— Верно, — кивнула Вика, наконец убирая от лица руки. На щеках и на лбу девушки остались яркие красные отпечатки прижатых ладоней. — Я слышала, как он сказал, что у него пистолет, что он всех загонит по клеткам.
— И вы не могли этого допустить, — мягко продолжил Лунин.
— Не могла, — всхлипнула Кожемякина.
— Вы так сильно хотели быть с этим молодым человеком? — Илья покосился на Дениса, с преувеличенным вниманием разглядывающего потухший камин. — Ваша любовь не могла подождать даже несколько дней?
— Не так! — Вика вдруг вскочила на ноги и замерла, стиснув кулаки. — Все не так, это не я не могла ждать. Это он, — она выставила вперед руку, указывая на младшего Сипягина, — он заставил меня!
— Дура, — болезненно поморщившись, простонал Денис, — дура конченая.
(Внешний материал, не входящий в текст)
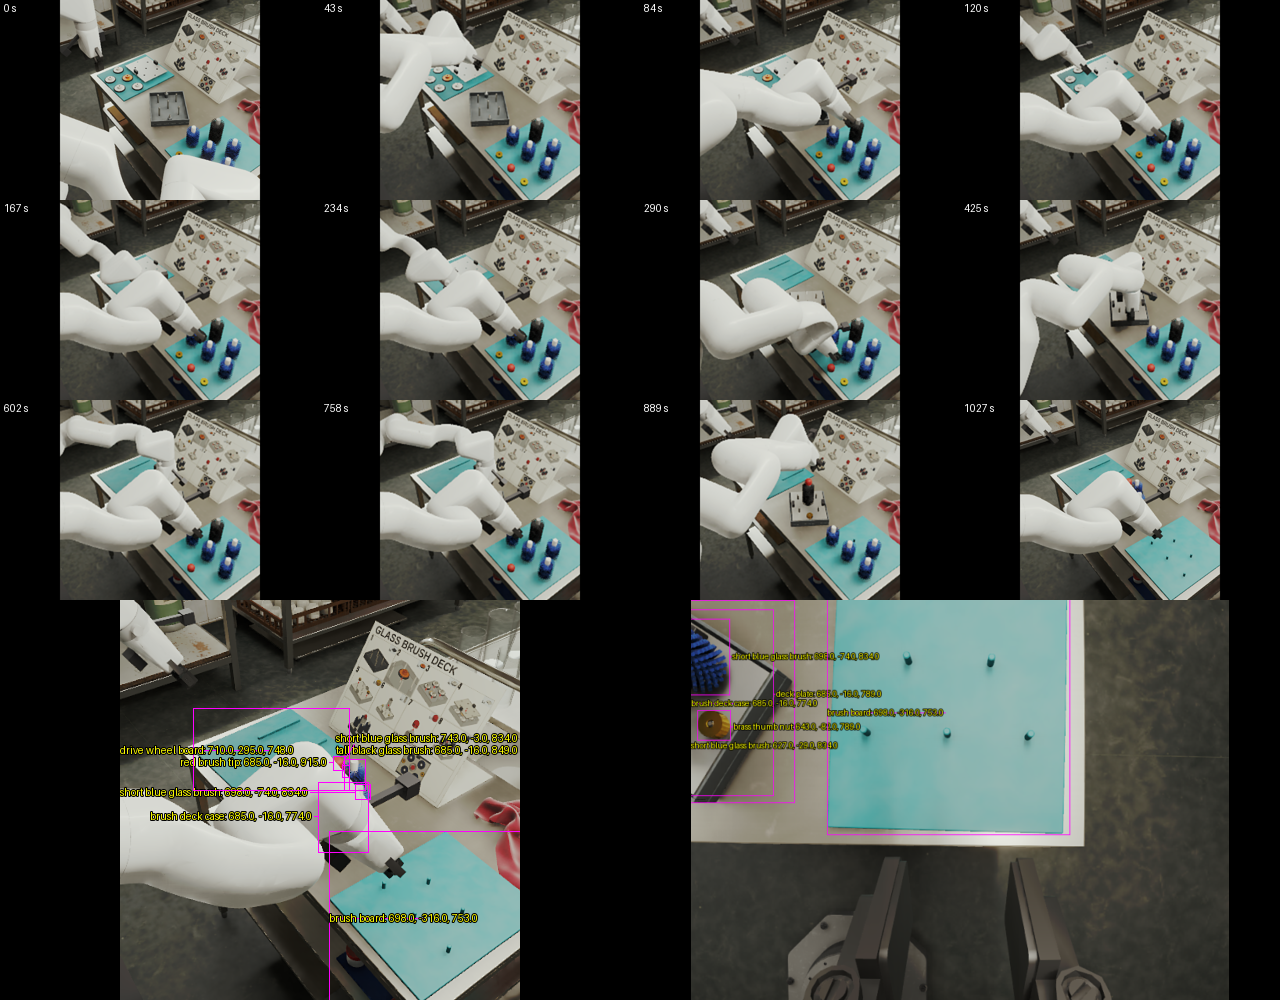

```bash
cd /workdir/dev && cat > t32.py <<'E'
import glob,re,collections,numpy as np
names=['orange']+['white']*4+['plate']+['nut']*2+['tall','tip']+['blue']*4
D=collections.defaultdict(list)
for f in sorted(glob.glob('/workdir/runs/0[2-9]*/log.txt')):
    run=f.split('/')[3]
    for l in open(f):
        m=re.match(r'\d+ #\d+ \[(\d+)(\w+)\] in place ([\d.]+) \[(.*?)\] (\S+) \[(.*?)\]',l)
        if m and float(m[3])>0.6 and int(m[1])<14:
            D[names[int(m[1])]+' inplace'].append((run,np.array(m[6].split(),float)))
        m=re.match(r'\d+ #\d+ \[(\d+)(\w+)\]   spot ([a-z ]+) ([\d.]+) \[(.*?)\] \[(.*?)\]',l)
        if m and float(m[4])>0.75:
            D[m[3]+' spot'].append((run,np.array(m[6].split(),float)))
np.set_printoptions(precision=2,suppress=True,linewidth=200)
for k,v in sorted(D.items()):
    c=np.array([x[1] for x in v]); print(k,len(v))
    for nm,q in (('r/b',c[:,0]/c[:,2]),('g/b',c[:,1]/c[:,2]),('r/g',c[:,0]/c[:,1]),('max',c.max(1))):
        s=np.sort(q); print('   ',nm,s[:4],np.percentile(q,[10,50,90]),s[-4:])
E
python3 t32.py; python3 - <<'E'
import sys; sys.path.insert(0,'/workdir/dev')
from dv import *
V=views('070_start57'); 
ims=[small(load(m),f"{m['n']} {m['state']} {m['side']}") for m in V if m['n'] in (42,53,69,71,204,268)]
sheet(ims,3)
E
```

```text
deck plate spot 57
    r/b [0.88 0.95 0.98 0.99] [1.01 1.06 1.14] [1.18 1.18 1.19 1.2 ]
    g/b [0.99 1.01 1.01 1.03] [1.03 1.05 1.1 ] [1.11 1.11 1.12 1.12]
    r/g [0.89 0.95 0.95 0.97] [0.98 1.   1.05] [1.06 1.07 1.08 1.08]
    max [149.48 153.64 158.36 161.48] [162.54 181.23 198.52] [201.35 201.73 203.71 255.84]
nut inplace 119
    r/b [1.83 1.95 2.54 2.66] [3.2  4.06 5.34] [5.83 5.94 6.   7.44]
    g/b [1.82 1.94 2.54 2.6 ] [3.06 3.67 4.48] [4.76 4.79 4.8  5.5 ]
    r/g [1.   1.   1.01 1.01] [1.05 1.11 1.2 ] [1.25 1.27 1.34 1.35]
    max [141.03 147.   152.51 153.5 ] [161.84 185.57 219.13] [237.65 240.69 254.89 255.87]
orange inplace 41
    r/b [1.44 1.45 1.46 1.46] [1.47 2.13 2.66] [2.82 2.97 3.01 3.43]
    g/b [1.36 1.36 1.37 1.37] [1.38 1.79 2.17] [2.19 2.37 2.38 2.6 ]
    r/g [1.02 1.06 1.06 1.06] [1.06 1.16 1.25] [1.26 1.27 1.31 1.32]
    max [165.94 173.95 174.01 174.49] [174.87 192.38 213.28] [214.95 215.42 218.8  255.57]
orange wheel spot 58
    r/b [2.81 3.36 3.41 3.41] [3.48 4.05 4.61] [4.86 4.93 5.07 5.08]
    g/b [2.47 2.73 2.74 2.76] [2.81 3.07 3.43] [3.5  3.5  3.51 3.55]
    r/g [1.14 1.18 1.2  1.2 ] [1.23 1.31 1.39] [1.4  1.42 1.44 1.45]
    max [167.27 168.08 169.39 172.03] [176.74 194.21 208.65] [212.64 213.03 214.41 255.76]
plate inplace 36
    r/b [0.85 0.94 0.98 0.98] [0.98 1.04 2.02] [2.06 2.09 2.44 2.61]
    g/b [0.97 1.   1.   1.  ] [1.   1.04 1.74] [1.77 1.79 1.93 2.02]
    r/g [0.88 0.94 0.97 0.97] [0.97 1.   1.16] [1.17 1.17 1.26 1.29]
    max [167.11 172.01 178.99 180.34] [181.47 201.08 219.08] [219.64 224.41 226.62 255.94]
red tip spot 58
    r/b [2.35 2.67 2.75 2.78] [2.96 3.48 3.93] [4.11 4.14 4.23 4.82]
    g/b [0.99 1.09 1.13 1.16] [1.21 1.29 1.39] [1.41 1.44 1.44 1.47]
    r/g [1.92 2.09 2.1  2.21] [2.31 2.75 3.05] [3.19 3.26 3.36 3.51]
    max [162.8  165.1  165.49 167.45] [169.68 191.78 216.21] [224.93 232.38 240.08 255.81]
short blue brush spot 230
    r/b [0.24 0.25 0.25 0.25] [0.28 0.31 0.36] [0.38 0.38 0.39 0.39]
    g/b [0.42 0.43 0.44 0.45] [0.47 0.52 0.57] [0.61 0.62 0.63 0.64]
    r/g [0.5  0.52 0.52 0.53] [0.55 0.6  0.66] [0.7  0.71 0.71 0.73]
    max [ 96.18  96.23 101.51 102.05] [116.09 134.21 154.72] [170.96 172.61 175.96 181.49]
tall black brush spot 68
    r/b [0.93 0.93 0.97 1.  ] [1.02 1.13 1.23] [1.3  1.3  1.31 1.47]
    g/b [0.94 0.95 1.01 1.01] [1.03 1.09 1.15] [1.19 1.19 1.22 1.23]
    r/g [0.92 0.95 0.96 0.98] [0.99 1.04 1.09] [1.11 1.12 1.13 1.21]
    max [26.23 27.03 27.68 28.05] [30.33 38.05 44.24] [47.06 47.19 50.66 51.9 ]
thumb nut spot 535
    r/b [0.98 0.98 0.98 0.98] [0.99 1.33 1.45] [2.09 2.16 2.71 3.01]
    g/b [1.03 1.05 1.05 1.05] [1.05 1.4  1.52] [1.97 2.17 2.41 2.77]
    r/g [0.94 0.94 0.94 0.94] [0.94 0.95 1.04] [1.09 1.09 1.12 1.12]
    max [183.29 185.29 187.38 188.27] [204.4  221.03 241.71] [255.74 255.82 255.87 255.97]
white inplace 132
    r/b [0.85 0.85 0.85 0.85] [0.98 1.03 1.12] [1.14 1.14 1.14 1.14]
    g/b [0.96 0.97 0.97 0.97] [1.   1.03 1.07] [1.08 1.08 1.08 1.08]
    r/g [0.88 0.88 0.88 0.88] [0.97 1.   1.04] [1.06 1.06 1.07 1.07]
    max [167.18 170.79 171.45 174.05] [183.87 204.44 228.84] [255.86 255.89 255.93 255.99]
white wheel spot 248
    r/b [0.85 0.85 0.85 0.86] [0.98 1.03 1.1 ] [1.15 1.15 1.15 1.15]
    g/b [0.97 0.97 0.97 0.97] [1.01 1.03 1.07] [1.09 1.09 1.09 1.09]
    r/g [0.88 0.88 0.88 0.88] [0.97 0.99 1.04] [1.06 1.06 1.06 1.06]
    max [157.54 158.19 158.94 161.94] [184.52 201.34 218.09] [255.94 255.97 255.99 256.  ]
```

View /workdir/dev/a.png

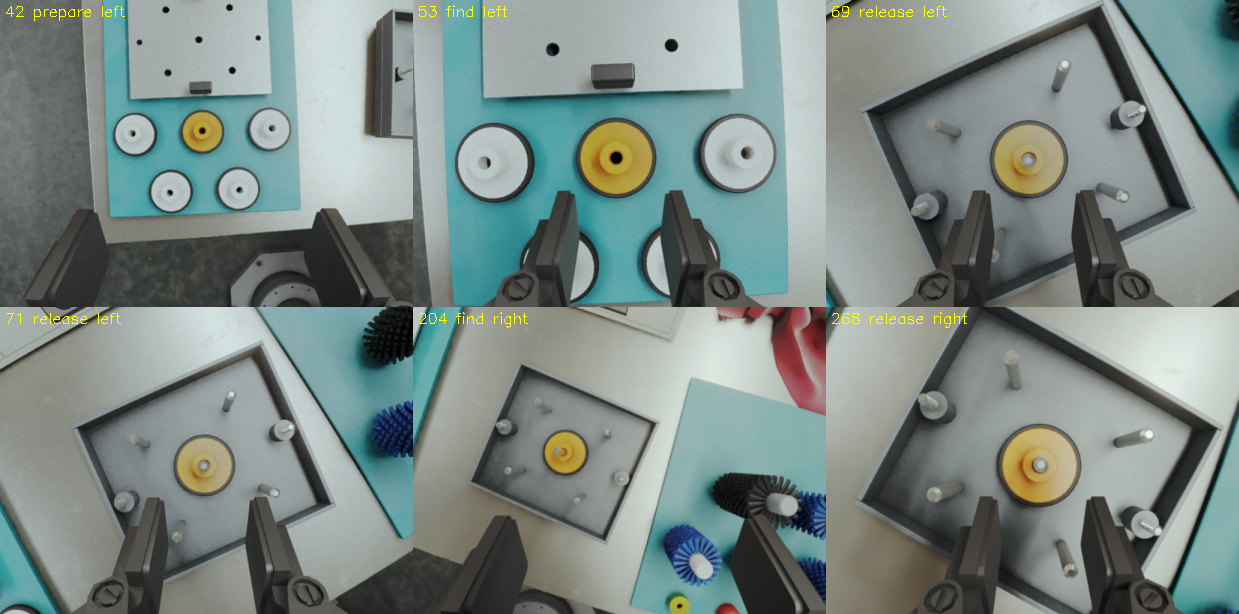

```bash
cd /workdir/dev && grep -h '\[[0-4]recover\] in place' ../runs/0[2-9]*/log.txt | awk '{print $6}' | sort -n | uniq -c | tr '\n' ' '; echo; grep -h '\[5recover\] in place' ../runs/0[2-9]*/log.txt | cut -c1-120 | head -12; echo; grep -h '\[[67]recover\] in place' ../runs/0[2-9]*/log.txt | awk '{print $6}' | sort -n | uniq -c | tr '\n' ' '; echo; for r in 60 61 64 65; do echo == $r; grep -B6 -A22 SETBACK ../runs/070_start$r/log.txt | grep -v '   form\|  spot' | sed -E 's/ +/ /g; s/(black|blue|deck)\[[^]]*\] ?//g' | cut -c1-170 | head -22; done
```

У Лильки, поди, ума и то больше.
— Вы хотите сказать, — неторопливо поднявшись из-за стола, Илья подошел к Виктории, — что Денис Сипягин заставил вас совершить нападение на полковника Изотова?
— Чего? — Денис возмущенно вскочил с места.
Легким тычком в грудь Лунин отправил молодого человека обратно на диван.
— Итак, Виктория, я вас правильно понял?
Илья вновь повернулся к Кожемякиной. Они стояли друг от друга совсем близко, и ему хорошо были видны исказившиеся черты лица девушки. Покрасневшие от прилившей крови щеки, раздувающиеся при каждом выдохе ноздри, дрожащие губы, расширившиеся потемневшие зрачки. «Она боится», — отчего-то подумал Лунин. Кого, Дениса? Что он ей может сделать? Уже ничего. Тогда кого? Обернувшись, Илья бросил короткий взгляд на яростно сжимающего кулаки Станислава Андреевича, готового в любой момент ринуться на выручку дочери.
— Он сказал, что ему все эти игры с ухаживаниями не интересны, — послышался тихий голос. — Если я хочу, чтобы он проявил ко мне внимание, то не надо тянуть время. Или здесь и сейчас или никогда.
— Господи, Викуся, — вытянув руки вперед, Мария Александровна устремилась к дочери, — бедная моя.
— Он сказал, если я не приду к нему этой ночью, — уткнувшись в щеку матери, Вика зарыдала, — то уже ничего не будет. Никогда не будет, понимаете, никогда!
— Доча, маленькая моя, — Мария Александровна обхватила Викины дрожащие плечи и сильнее прижала к себе, — да что ж ты с собой делаешь? Ведь чуть человека жизни не лишила. Из-за мужика такие глупости воротить. Да вон их кругом мужиков сколько! Подрастешь, какой хочешь твоим будет.
— Подрасти, опять подрасти, — еще громче зарыдала Вика, — мне восемнадцать уже! Куда еще расти? Я у нас в классе одна такая осталась… все расту.
— Вот и хорошо, вот и хорошо, милая, — торопливо бормотала Мария Александровна. — Это ж что значит, раз одна? Значит, ты у нас самая лучшая. Значит, любить тебя сильнее всех будут. Ты подожди, подожди еще немножко. Совсем чуть-чуть! Успеешь еще налюбиться. Так успеешь, что потом знать не будешь, куда от этой любви деться.